India isn’t the only country currently wondering about “carnal intercourse against the order of nature”, to quote section 377 of the IPC Apparently, in the US a piece of semi-news has gone viral that Michigan has made oral and anal sex illegal. That’s not quite true - the Michigan legislature when amending the penal code simply didn’t remove the outdated section:

When the Supreme Court decided Lawrence v. Texas by a 6-3 margin in 2003, making oral and anal sex legal nationwide, 14 states still had anti-sodomy laws on the books.

The decision (which has a fascinating history) invalidated those laws. Still, 12 states, including Michigan, never repealed them.This isn’t necessarily unusual. Legislators love passing laws, but they’re much less likely to go back and clean up old ones. State criminal codes are overstuffed with outdated, unconstitutional, unenforceable laws of all kinds, and Michigan is no exception.

Adultery is technically a felony in Michigan. So is “seducing and debauching an unmarried woman.” The state’s penal code says unmarried people who live together can be fined or put in prison.

Read more at Vox.

02 February 2016

Chief Justice of India (CJI) TS Thakur, and justices Anil R Dave and Jagdish Singh Khehar, will hear the section 377 curative petition today at 3pm in the Supreme Court.

15 December 2015

Former Delhi high court Chief Justice and chairperson of the Law Commission AP Shah criticised the Supreme Court for overturning Delhi high court judgment on decriminalising homosexuality and commented that the Supreme Court bench had “ignored the counter-majoritarian role of the judiciary” while speaking at the Tarkunde Memorial Lecture at the India International Centre, reported The Indian Express.

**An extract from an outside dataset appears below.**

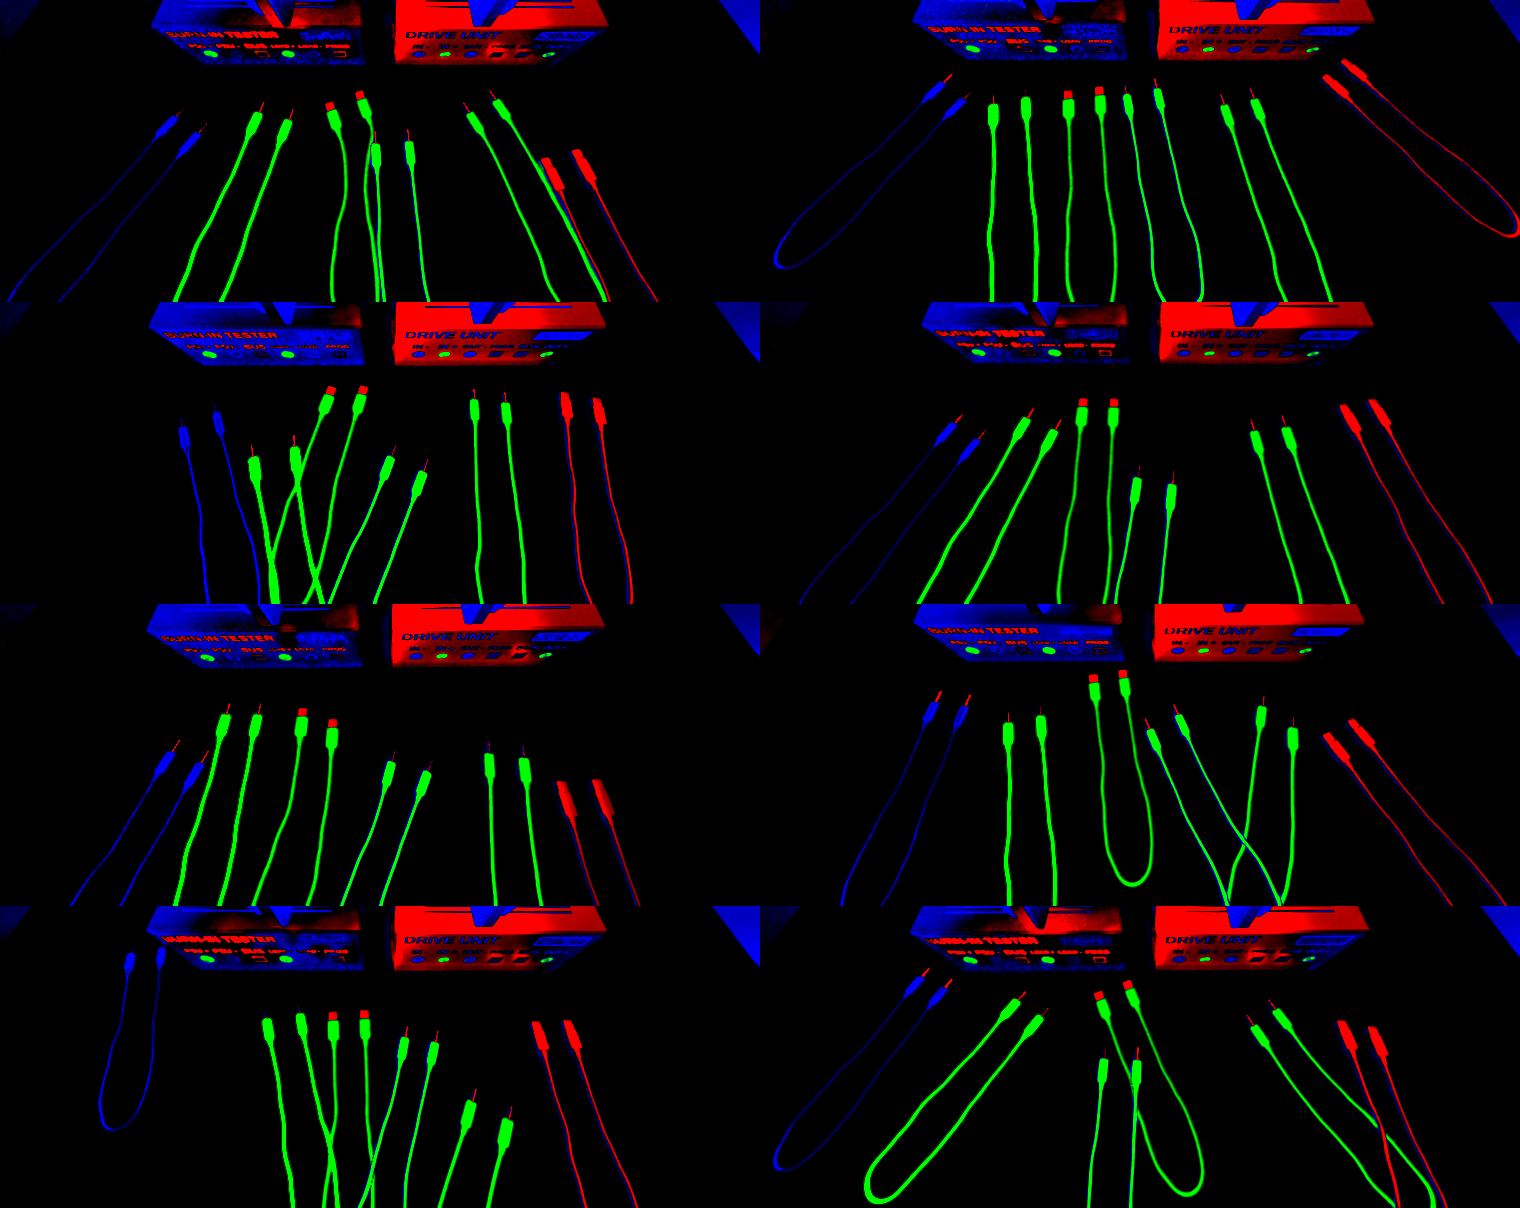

He expressed his concern over the Supreme Court’s decision which ignored a violation of fundamental rights and chose to stick with outdated laws. He was quoted as saying:

The Supreme Court neither engaged with the change in English law nor with changing social mores globally. Instead, the court’s views suggest that the legitimacy of a law is unquestionable, regardless of its origins in an imposed foreign morality or contrary evidence, scientific or otherwise. In fact, the high court’s extensive consideration of international developments were brushed aside by the Supreme Court.

Observing that either the judiciary or the legislature have the power to repeal Section 377 of Indian Penal Code that criminalises intercourse against the course of nature, he added: “It cannot be a never-ending game of toss and catch between the legislature and the judiciary. Someone must take up the gauntlet. Both the legislature and the judiciary need to act independently, but act now they must.”

20 September 2015

On September 15, the Supreme Court bench of justices Anil Dave and Adarsh Kumar Goel expedited a pending hearing on admission of SLP, and granted leave thus converting it into a civil appeal, even while continuing the ad-interim relief granted earlier. In the normal course, it would not have raised eyebrows. But when it became known that the subject of the SLP is about the Government’s denial of tax exemption to a film on gay sex, Meghdhanushya, (meaning a spectrum or a rainbow) it made news and rightly so. The film centers around a young boy who finds himself attracted by persons of his own sex.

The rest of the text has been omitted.